“I am curious what tips you have for parents of young children who are just learning their child’s verbal communication is impacted? What are some key things to remember, do, or try?”
I think back to when I was just diagnosed, and I was not using verbal communication consistently. I know my parents were concerned – I remember hearing them tell the doctor at the time how I stopped speaking, and this was particularly hard for them because they were talking to me in their native languages. It was as if I was rejecting their cultures. My wish is that they wouldn’t have stopped talking to me in Serbian and Lithuanian and switched to English because I really would have liked to be fluent in all three languages. I think they did it because they thought they were making things easier on me, but I know I could have handled it. After all, I took two years of Spanish in high school, and really enjoyed it. So I would tell parents to keep speaking their preferred language.

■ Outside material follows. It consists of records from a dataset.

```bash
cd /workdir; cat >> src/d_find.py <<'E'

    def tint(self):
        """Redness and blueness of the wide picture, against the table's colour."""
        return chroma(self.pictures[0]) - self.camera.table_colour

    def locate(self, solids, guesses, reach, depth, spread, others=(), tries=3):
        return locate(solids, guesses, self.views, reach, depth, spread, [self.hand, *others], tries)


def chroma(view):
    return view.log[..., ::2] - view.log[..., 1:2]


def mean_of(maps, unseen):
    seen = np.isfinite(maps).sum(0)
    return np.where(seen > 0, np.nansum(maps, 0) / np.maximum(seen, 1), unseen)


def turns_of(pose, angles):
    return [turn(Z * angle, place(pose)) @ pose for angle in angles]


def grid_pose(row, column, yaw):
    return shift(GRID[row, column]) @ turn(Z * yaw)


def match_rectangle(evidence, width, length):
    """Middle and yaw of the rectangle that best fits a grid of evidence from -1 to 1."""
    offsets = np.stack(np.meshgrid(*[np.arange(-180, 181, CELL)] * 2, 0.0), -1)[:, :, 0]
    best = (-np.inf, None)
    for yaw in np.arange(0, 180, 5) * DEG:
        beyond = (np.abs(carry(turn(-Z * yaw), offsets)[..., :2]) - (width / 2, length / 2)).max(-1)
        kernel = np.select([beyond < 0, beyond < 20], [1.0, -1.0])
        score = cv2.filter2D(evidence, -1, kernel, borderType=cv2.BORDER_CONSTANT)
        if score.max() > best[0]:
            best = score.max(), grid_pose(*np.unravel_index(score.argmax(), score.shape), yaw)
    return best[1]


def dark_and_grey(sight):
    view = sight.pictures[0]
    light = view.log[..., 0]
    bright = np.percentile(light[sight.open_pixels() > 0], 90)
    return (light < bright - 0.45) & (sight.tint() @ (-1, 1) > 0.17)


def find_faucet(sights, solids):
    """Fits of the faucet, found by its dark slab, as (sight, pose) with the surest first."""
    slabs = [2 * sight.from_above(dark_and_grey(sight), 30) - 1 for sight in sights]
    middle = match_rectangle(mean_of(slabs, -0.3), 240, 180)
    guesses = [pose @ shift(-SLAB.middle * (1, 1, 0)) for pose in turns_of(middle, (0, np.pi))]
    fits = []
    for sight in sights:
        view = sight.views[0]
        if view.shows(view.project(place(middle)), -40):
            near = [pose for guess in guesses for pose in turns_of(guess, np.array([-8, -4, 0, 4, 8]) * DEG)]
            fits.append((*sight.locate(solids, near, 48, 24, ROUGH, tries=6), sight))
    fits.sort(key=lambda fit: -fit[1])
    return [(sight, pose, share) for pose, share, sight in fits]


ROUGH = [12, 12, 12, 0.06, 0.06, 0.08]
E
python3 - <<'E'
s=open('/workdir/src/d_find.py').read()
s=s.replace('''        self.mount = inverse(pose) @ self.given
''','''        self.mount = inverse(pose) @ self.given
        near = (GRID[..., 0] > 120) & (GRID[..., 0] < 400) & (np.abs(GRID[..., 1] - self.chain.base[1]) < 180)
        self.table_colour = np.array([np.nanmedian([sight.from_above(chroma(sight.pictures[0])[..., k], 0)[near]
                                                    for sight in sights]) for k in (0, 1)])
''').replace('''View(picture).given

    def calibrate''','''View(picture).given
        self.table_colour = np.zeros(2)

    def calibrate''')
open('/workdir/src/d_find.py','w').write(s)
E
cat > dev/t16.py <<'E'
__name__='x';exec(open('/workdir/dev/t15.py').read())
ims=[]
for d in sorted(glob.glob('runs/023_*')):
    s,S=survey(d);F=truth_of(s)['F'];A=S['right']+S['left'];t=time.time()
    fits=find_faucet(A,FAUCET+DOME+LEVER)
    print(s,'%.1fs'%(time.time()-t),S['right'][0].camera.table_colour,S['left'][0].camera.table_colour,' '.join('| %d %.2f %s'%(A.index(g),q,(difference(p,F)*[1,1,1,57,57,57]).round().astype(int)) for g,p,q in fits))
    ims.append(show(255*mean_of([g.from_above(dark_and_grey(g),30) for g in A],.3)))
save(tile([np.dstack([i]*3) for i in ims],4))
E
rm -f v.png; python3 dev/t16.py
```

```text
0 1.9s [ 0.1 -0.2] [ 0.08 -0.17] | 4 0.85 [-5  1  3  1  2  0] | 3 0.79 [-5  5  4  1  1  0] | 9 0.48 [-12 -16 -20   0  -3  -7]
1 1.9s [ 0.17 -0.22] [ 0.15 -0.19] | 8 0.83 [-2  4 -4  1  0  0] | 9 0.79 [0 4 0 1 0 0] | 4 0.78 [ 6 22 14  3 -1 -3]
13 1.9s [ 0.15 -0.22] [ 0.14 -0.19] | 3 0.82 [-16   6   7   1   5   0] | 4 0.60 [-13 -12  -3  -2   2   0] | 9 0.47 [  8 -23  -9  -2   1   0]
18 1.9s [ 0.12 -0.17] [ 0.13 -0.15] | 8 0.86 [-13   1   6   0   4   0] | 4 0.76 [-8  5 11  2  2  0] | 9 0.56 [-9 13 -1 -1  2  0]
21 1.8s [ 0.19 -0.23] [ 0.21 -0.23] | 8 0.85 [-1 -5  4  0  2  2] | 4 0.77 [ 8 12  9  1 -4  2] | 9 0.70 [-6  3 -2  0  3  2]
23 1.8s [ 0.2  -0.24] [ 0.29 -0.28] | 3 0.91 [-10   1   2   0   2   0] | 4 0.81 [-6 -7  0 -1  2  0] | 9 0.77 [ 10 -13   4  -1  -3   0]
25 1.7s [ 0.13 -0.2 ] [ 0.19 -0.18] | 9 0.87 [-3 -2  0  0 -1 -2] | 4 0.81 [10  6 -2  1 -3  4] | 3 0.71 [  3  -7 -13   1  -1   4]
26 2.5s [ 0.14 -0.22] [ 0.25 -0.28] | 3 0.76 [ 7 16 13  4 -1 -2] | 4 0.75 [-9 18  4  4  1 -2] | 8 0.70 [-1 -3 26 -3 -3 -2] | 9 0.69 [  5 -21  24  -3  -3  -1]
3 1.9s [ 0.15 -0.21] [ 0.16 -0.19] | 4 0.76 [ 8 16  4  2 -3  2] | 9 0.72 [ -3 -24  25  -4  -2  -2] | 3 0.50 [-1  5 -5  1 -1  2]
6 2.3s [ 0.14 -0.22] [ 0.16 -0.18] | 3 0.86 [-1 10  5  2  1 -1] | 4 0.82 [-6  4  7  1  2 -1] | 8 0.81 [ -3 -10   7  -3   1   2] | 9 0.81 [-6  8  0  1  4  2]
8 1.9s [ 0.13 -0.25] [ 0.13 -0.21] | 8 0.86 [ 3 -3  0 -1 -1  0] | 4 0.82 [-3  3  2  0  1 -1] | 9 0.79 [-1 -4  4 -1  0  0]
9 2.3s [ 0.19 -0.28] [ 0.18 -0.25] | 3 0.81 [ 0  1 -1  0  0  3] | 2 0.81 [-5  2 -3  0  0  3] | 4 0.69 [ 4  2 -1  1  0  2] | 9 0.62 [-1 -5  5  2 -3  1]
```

One very important point I’d like to make is that parents need to remember that there is so much going on underneath the surface. Surely for me; I was so overwhelmed by all the sensory input coming at me that I could barely connect with my parents or therapists. I really loved it when they played music and sang to it because I learned what words to expect, and I would try to form them in my mouth. It was also something that we shared that was fun, unpressured, special. I found that cuddling and deep pressured hugs made me aware of them best, and I would seek out motions that rocked or bounced my body in space. When I was taking care of that deep-seated need to be comfortable in my body, I was relaxed and able to try speech. That’s why going to someone’s office and having to pronounce random sounds for somebody I didn’t know was so hard, and frankly, I didn’t use anything they tried to teach me because I had such a negative association with the words.
So if you had to sum up one thing about what parents can do when they find out their child is verbally challenged, I would say this: be cautious about what you put them through. No child should be put into forty hours of therapy per week like I was. Play should be the main activity, and I don’t mean your NT-based [neurotypical] ideas of play because it is using your definition of what is fun, which I guarantee will not be shared by your autistic child! If anything, it will set up both of you for disappointment. You, because you will be reminded that your child doesn’t relate to things like other children, and them because they won’t enjoy what they are being cajoled into playing.
Instead, I would urge parents to be open to whatever their child likes to do, and try to see what they find appealing about it. For example, I really loved cutting paper, drizzling things in front of my eyes, and being rolled up in a sleeping bag nice and dark and soft. When people started doing these things alongside me, I didn’t really know what to expect because up to that point, they’d interrupted my play with their own agenda. But eventually I knew they were sincere, and I let down my guard and started to watch how they played. Over time, they were able to introduce other ways to play, and I formed strong connections with them in this manner. I felt heard; seen as a person with his own interests and respected for being myself even though I was autistic. Eventually it became respect for who I was as an autistic person, and that’s the best feeling of them all.